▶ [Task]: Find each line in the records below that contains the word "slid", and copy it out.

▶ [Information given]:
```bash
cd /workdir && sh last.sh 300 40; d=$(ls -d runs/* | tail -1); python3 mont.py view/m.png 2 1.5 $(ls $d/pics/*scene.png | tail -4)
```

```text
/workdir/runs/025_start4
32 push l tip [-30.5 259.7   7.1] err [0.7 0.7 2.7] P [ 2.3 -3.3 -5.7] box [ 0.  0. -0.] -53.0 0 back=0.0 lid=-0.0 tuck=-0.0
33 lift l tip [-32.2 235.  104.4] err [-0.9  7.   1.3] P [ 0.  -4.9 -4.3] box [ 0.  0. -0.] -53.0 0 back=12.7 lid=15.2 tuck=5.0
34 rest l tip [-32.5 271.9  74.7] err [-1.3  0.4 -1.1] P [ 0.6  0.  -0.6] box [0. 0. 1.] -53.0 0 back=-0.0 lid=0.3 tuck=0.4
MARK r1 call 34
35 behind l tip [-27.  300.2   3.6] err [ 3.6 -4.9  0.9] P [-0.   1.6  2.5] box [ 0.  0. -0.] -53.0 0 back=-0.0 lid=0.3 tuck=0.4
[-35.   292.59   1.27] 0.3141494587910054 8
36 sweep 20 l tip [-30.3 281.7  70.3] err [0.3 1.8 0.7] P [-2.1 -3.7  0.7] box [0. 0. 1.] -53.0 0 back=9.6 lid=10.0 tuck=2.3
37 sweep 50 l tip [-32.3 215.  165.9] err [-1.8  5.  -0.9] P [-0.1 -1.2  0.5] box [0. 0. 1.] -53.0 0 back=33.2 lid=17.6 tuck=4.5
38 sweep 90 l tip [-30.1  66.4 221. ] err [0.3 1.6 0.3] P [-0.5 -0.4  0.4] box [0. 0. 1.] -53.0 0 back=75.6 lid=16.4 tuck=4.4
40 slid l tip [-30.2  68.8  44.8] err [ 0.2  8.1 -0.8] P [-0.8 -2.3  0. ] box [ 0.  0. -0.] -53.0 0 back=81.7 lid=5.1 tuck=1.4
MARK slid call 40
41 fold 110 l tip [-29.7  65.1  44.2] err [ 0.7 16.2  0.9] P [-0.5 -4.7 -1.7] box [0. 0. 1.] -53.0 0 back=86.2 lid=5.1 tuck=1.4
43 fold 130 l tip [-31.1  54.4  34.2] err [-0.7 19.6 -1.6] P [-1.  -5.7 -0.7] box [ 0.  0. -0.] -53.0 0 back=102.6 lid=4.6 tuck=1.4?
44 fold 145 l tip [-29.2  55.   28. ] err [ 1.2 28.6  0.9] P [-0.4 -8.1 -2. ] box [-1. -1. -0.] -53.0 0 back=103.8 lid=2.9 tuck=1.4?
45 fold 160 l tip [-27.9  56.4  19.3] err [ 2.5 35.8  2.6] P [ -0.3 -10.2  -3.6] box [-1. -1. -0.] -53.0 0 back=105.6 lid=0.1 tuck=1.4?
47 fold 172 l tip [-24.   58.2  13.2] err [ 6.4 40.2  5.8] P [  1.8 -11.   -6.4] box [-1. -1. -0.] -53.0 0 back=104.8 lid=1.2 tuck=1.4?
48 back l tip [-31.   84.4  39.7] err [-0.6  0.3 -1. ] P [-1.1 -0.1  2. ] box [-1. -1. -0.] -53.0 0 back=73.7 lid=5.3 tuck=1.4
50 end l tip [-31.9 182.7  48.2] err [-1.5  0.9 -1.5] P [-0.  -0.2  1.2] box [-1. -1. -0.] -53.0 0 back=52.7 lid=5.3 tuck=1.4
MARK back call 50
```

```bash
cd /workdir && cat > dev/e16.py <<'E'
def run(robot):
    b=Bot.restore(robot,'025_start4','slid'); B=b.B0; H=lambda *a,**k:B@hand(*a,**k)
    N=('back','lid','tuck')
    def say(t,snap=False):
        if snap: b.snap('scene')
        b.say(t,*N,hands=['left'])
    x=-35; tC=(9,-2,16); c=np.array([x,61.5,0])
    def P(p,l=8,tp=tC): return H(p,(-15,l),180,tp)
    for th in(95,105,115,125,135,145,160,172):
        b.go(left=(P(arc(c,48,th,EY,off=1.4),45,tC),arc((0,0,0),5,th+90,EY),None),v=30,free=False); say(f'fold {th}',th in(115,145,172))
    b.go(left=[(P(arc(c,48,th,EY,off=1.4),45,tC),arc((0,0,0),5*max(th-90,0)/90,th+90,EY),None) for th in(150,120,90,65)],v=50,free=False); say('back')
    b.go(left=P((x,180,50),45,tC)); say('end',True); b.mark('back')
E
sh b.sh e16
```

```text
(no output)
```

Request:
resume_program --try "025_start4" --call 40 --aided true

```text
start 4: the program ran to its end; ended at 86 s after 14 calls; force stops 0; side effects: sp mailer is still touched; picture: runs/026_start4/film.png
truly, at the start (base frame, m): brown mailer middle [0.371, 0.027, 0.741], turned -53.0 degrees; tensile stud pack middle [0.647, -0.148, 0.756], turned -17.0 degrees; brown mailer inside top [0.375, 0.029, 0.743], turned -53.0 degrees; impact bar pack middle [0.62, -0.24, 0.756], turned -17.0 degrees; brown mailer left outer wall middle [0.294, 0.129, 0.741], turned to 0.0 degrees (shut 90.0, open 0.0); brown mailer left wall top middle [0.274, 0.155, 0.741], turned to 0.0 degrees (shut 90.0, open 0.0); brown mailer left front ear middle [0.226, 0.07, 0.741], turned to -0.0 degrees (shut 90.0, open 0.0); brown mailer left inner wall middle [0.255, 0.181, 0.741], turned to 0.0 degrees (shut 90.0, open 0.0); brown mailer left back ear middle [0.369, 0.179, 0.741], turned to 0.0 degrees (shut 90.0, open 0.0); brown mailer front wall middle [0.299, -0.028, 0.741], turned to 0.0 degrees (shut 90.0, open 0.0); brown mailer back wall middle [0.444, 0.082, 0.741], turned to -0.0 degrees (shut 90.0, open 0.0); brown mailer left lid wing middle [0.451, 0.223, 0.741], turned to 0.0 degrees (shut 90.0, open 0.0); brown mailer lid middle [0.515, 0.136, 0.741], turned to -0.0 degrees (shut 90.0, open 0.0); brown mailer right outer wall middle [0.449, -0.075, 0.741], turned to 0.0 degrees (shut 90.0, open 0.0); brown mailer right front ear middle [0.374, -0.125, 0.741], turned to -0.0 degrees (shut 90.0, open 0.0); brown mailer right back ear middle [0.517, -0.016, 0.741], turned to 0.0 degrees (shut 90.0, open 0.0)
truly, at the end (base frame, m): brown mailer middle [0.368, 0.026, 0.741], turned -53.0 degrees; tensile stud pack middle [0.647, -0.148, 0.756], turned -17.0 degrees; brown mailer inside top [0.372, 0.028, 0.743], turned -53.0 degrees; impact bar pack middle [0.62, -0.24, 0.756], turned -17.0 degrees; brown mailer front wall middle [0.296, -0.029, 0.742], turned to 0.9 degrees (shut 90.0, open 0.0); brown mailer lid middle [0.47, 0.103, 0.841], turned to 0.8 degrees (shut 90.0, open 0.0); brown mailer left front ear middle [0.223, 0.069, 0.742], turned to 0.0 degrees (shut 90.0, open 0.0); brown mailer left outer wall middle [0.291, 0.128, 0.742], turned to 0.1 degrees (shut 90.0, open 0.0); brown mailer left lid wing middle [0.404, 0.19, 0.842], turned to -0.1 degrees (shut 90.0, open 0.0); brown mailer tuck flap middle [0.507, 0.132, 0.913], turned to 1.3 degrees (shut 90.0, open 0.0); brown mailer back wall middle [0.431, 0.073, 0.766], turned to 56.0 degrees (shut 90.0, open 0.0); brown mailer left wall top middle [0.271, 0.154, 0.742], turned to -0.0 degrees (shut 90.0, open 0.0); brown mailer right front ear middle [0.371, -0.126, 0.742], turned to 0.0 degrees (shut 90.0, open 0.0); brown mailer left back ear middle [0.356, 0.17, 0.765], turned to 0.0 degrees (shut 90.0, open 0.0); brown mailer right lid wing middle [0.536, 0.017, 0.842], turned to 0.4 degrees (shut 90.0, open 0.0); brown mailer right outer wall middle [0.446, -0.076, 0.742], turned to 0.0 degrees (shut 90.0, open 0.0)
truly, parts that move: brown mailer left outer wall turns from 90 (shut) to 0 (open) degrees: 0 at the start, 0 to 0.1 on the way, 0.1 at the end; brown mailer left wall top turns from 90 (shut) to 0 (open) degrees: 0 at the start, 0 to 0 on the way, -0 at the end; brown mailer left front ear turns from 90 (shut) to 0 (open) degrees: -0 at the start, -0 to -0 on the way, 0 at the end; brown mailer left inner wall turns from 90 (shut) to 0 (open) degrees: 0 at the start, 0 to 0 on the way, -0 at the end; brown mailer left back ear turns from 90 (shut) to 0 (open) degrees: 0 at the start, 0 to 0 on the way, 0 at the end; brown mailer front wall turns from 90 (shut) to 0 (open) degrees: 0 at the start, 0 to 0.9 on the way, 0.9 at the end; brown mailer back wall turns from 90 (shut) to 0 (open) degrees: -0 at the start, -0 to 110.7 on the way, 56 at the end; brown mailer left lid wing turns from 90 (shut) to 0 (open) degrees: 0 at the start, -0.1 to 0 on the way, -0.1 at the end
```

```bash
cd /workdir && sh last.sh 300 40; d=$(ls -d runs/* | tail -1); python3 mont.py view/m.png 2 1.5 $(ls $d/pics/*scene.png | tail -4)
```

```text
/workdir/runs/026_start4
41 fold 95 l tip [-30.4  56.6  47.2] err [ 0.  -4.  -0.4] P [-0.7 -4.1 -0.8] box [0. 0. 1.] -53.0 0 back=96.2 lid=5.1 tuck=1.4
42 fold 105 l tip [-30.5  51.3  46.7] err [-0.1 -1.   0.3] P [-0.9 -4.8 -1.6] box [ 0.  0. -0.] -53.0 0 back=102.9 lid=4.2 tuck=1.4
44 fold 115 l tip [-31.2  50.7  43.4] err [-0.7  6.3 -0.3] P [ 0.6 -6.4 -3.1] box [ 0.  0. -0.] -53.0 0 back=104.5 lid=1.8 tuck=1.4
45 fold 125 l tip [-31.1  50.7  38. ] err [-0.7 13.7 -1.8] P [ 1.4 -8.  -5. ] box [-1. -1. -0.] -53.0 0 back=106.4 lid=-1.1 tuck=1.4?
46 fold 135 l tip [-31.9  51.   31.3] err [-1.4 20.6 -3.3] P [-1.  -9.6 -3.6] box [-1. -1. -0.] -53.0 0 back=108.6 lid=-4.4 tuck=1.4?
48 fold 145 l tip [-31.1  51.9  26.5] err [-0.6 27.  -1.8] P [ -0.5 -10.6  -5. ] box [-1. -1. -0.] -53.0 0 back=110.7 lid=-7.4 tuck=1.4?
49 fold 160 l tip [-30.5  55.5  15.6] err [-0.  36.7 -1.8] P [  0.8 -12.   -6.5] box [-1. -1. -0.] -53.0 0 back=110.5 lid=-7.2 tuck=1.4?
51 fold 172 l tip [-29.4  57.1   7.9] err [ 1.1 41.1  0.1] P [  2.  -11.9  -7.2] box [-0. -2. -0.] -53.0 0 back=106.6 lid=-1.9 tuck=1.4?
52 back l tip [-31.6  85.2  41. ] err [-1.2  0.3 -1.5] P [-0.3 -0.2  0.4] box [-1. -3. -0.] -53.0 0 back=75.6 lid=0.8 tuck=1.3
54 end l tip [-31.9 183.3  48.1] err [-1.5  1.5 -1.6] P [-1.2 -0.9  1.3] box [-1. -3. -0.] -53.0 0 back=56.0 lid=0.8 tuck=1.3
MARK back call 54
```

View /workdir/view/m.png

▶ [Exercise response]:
40 slid l tip [-30.2  68.8  44.8] err [ 0.2  8.1 -0.8] P [-0.8 -2.3  0. ] box [ 0.  0. -0.] -53.0 0 back=81.7 lid=5.1 tuck=1.4
MARK slid call 40
    b=Bot.restore(robot,'025_start4','slid'); B=b.B0; H=lambda *a,**k:B@hand(*a,**k)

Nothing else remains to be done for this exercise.